After her smashing Broadway debut, this shooting star is on the rise.

After her smashing Broadway debut, this shooting star is on the rise.

Photography: Bruno Staub

Styling: Julian Jesus

Text: Whitney Mallett

Recently, Josh Groban was chatting with his Broadway costar, Denée Benton, and he recounted an exchange he'd had with an admirer. "The other day there was this fan who was like, 'Do you remember me? I saw you in a park 10 years ago and you were walking your dog,'" as Benton remembers the story. "I was like, 'Oh my God Josh is this what you deal with all the time?'"

Since her Broadway debut in November, she's gotten her own taste of superfandom by proxy. Fans as far as Japan, for instance, have been making dolls in the image of her and Groban's 19th-century Russian characters from the War and Peace-based pop opera Natasha, Pierre & The Great Comet of 1812.

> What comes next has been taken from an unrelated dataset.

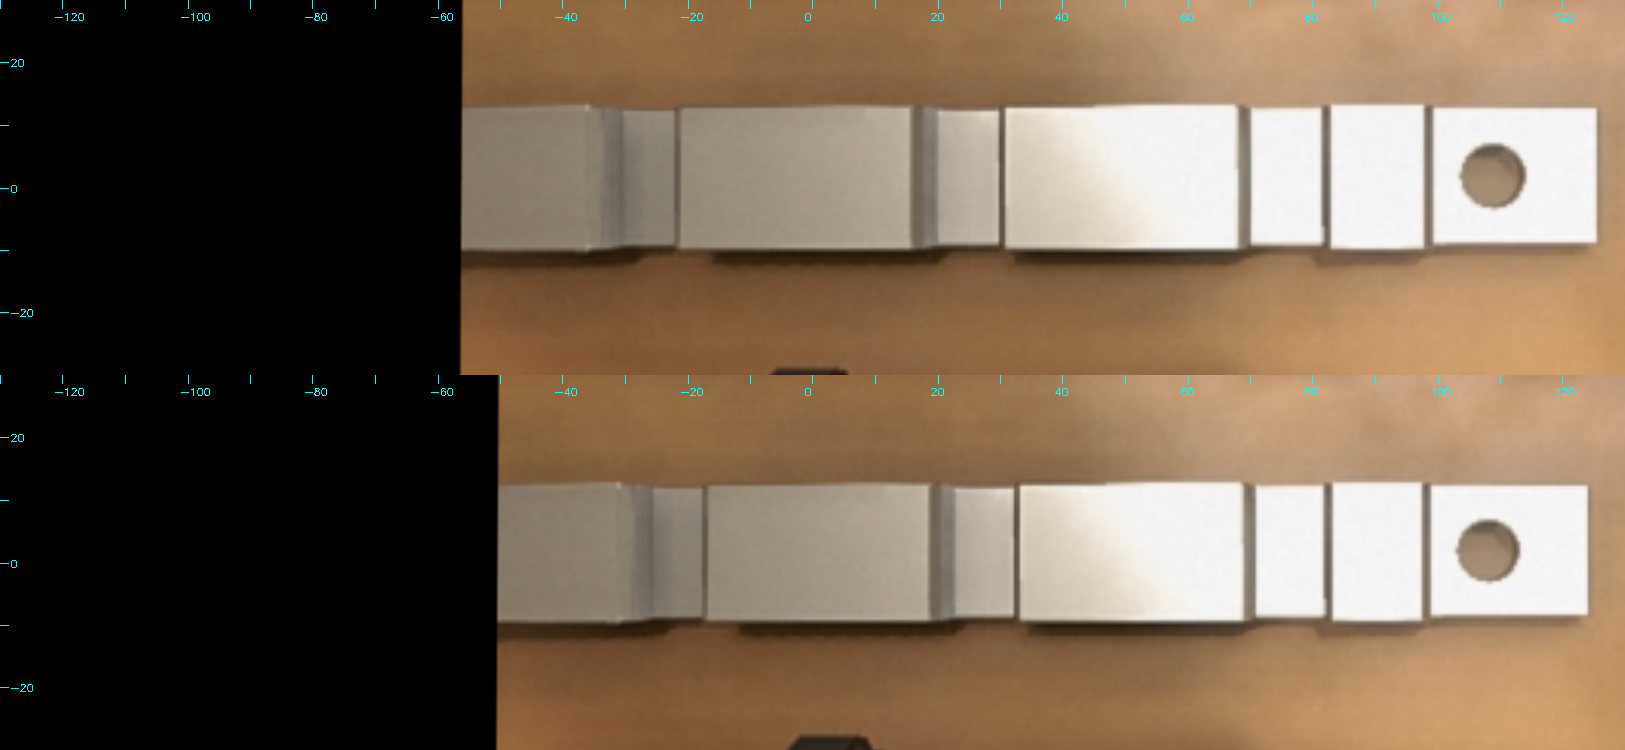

All in all, it's been a "dream year" for the 24-year-old Florida native who studied theater at Carnegie Mellon. In addition to landing one of The Great Comet's titular roles, she starred in the second season of the Life Time series UnREAL, a drama chronicling the making of a fictional Bachelor-style reality show. She played Ruby, a BlackLivesMatter activist that the fictional TV producers lure onto the show for ratings. Benton notes that the characters "cast based on stereotypes, like 'We gotta get the angry black girl, We gotta get the Muslim girl,' but in the end, all of those characters end up having a really beautiful story arc." She adds, "I think it humanizes people in a time where we're very polarized."

The Great Comet's cast of Benton as an 1812 Russian aristocrat comes on the heels of Hamilton's highly publicized nonwhite cast. (Another connection: the Off-Broadway version of The Great Comet starred Asian-American actress Phillipa Soo, who went on to star as Alexander Hamilton's wife in the smash hit.) Benton underscores how "exclusion is rooted in such an ugly history of purposeful discrimination." She goes on to note about the need for diversity in casting, "For us, it's not necessarily a political statement. It's just our livelihood. We're actors who are happy to be working and having the opportunity to tell stories."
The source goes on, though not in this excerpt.